With the cauldron-like heat boiling, baking and blistering the planet, cause and fault are important if we’re to tackle this destructive climate behemoth. There’s plenty of blame to go around. While we reasonably focus on the lawless behavior of the fossil fuel polluters, their enablers, and their subsidizing co-conspirators in Con­gress, there is room in this dilemma for science to assume some of the blame. I’ve written about this in Restoring the Pitchfork Ranch, How Healing a Southwest Oasis Holds Promise for Our Endangered Land, publication date by the University of Arizona Press, Feb. 27, 2024.  While there are now more scientists speaking out, showing up, several even chaining themselves to the doors of banks and fossil fuel companies, for the most part, they’ve remained in their offices and labs. They’ve limited their climate-crisis efforts to research, study, writing, reviewing a colleague’s work, and publishing.  

Despite the variation that accompanies climate crisis calculations, until recently, their com­putations and conclusions invariably reflected the inherently cautious nature of scientists. Naomi Oreskes, historian of science at Harvard Uni­versity and slayer of corporate myths, explains why so many sci­entists arrived late to the crisis: “Scientists hold themselves to an extremely high bar before they are willing to say that they know something is true   [a] high level of confidence, which is the so-called 95 percentile confidence limit.  Scientists have been very, very afraid of crying wolf, and the consequence of that is that we’ve all been fiddling while Rome burns, or maybe I should say, we’ve been fiddling while Greenland melts.”

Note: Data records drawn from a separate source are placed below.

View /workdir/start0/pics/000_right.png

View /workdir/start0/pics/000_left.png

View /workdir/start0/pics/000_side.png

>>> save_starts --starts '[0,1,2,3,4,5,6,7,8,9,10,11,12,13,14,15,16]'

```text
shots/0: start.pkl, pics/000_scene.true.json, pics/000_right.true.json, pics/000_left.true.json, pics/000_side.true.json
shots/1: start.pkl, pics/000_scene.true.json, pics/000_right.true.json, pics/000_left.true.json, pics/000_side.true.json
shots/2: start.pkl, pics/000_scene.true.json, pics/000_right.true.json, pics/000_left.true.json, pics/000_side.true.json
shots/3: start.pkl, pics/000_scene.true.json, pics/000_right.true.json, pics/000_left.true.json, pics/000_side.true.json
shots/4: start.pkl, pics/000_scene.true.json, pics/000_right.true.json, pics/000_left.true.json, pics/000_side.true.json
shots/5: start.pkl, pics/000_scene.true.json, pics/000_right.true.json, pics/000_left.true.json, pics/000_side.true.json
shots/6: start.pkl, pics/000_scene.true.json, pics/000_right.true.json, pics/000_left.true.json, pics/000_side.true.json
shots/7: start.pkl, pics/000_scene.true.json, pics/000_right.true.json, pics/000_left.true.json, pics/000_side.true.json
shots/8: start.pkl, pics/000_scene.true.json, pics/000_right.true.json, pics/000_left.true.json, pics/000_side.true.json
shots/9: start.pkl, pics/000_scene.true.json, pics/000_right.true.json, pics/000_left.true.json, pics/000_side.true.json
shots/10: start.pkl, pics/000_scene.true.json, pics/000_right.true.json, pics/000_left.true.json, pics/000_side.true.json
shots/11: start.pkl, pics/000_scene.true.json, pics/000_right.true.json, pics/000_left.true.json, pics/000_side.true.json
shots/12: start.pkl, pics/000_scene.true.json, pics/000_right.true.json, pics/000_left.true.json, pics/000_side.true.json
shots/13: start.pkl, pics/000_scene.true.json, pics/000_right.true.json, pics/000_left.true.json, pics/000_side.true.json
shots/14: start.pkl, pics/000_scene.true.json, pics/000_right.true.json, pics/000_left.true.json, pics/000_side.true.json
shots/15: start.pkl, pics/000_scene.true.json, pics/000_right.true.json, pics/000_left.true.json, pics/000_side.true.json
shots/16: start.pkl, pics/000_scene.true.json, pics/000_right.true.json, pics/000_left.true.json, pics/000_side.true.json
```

Lucinda and I retired to the Pitchfork Ranch two decades ago with the goal of restoring habitat, improving the ranch for wildlife and introduction of at-risk species. The ranch’s rare type of regional wetland — the Burro Ciénaga is unique to the American Southwest and a threatened ecologically significant water, essentially an endangered habitat. For those who are not familiar with this scarce arid-land water, historic ciénagas were shallow, marsh-like waterways reaching the toe of mountains on both sides of valleys, often spring fed, slow migrating waterways. Severely damaged, now most ciénagas are narrow, deeply incised creek-like remnants suffering near extinction as up to 95 percent of ciénaga habitat has been lost due to the absence of fire, beaver eradication, livestock overstocking, agricultural re-contouring and now the overheated climate. Depending on who you ask, before the arrival of Europeans, there were hundreds, if not thousands, of ciénagas in the International Four Corners region of Arizona, New Mexico, Sonora, and Chihuahua, the few remaining are a mere shadow of their former selves.

The first decade of habitat repair on the Pitchfork Ranch focused on restoring the ciénaga and surrounds by installing grade-control structures in the incision and side-channels that drained into the main watercourse. We’ve raised the floor of the ranch’s 8.3-mile portion of the 48-mile-long Burro Ciénaga 2 to more than 4 feet throughout, with 5 to 7 feet remaining to refill the wound, allowing the flows to re-access the water-starved terraces. The changes since 2005 are easy to see.

A decade into the project, as climate change entered our thinking in a serious way, we realized the restoration had significant carbon drawdown implications. Fossil fuel carbon emissions are the principal cause of this crisis. It’s now settled that excess atmospheric carbon needs to be reduced from its current 424 parts per million (ppm) to 350ppm.

How do we draw down greenhouse-causing carbon? To answer this question, we need to keep Albert Einstein’s warning in mind: “We cannot solve our problems with the same thinking we used when we created them.” As I write this, Heirloom Carbon Technologies and its scientists have begun operating what it calls the first commercial plant in the United States to use direct air capture to vacuum greenhouse gasses from the atmosphere. It’s expensive, and the small plant currently can only draw down 1,000 tons of carbon dioxide a year or an amount equal to the exhaust from about 200 cars a year. Yet, it’s a prototype, and the developers expect to rapidly expand and cost decline.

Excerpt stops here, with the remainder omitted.